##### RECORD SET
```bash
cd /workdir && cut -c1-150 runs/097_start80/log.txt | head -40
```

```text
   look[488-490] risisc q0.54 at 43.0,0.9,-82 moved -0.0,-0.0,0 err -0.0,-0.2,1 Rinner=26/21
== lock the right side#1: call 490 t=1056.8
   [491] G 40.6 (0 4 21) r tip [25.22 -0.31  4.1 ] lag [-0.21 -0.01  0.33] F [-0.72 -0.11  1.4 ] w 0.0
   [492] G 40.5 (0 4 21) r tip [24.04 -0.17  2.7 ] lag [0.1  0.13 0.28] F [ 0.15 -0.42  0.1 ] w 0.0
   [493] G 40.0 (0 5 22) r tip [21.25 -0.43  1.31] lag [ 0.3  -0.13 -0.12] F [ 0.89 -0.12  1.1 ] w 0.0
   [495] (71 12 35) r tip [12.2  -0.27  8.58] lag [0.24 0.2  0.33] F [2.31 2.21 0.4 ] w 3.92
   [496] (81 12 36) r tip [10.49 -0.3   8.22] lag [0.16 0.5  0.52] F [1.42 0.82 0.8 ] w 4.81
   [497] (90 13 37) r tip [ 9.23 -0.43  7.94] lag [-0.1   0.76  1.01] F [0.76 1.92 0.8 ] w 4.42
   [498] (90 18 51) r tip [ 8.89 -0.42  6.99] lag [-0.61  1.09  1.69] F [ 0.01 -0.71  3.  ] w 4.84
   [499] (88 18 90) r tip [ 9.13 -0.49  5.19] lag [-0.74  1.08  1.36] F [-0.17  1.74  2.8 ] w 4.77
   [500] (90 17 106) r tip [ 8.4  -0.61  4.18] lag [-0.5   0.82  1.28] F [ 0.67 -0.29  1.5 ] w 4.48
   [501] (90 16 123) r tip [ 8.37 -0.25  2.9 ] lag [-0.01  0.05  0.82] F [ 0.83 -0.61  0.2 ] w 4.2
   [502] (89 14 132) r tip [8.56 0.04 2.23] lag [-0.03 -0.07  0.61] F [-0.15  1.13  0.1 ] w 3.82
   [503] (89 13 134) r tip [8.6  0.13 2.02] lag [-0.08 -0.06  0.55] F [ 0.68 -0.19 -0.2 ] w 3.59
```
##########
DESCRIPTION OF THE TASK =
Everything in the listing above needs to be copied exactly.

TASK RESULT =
```bash
cd /workdir && cut -c1-150 runs/097_start80/log.txt | head -40
```

```text
   look[488-490] risisc q0.54 at 43.0,0.9,-82 moved -0.0,-0.0,0 err -0.0,-0.2,1 Rinner=26/21
== lock the right side#1: call 490 t=1056.8
   [491] G 40.6 (0 4 21) r tip [25.22 -0.31  4.1 ] lag [-0.21 -0.01  0.33] F [-0.72 -0.11  1.4 ] w 0.0
   [492] G 40.5 (0 4 21) r tip [24.04 -0.17  2.7 ] lag [0.1  0.13 0.28] F [ 0.15 -0.42  0.1 ] w 0.0
   [493] G 40.0 (0 5 22) r tip [21.25 -0.43  1.31] lag [ 0.3  -0.13 -0.12] F [ 0.89 -0.12  1.1 ] w 0.0
   [495] (71 12 35) r tip [12.2  -0.27  8.58] lag [0.24 0.2  0.33] F [2.31 2.21 0.4 ] w 3.92
   [496] (81 12 36) r tip [10.49 -0.3   8.22] lag [0.16 0.5  0.52] F [1.42 0.82 0.8 ] w 4.81
   [497] (90 13 37) r tip [ 9.23 -0.43  7.94] lag [-0.1   0.76  1.01] F [0.76 1.92 0.8 ] w 4.42
   [498] (90 18 51) r tip [ 8.89 -0.42  6.99] lag [-0.61  1.09  1.69] F [ 0.01 -0.71  3.  ] w 4.84
   [499] (88 18 90) r tip [ 9.13 -0.49  5.19] lag [-0.74  1.08  1.36] F [-0.17  1.74  2.8 ] w 4.77
   [500] (90 17 106) r tip [ 8.4  -0.61  4.18] lag [-0.5   0.82  1.28] F [ 0.67 -0.29  1.5 ] w 4.48
   [501] (90 16 123) r tip [ 8.37 -0.25  2.9 ] lag [-0.01  0.05  0.82] F [ 0.83 -0.61  0.2 ] w 4.2
   [502] (89 14 132) r tip [8.56 0.04 2.23] lag [-0.03 -0.07  0.61] F [-0.15  1.13  0.1 ] w 3.82
   [503] (89 13 134) r tip [8.6  0.13 2.02] lag [-0.08 -0.06  0.55] F [ 0.68 -0.19 -0.2 ] w 3.59
```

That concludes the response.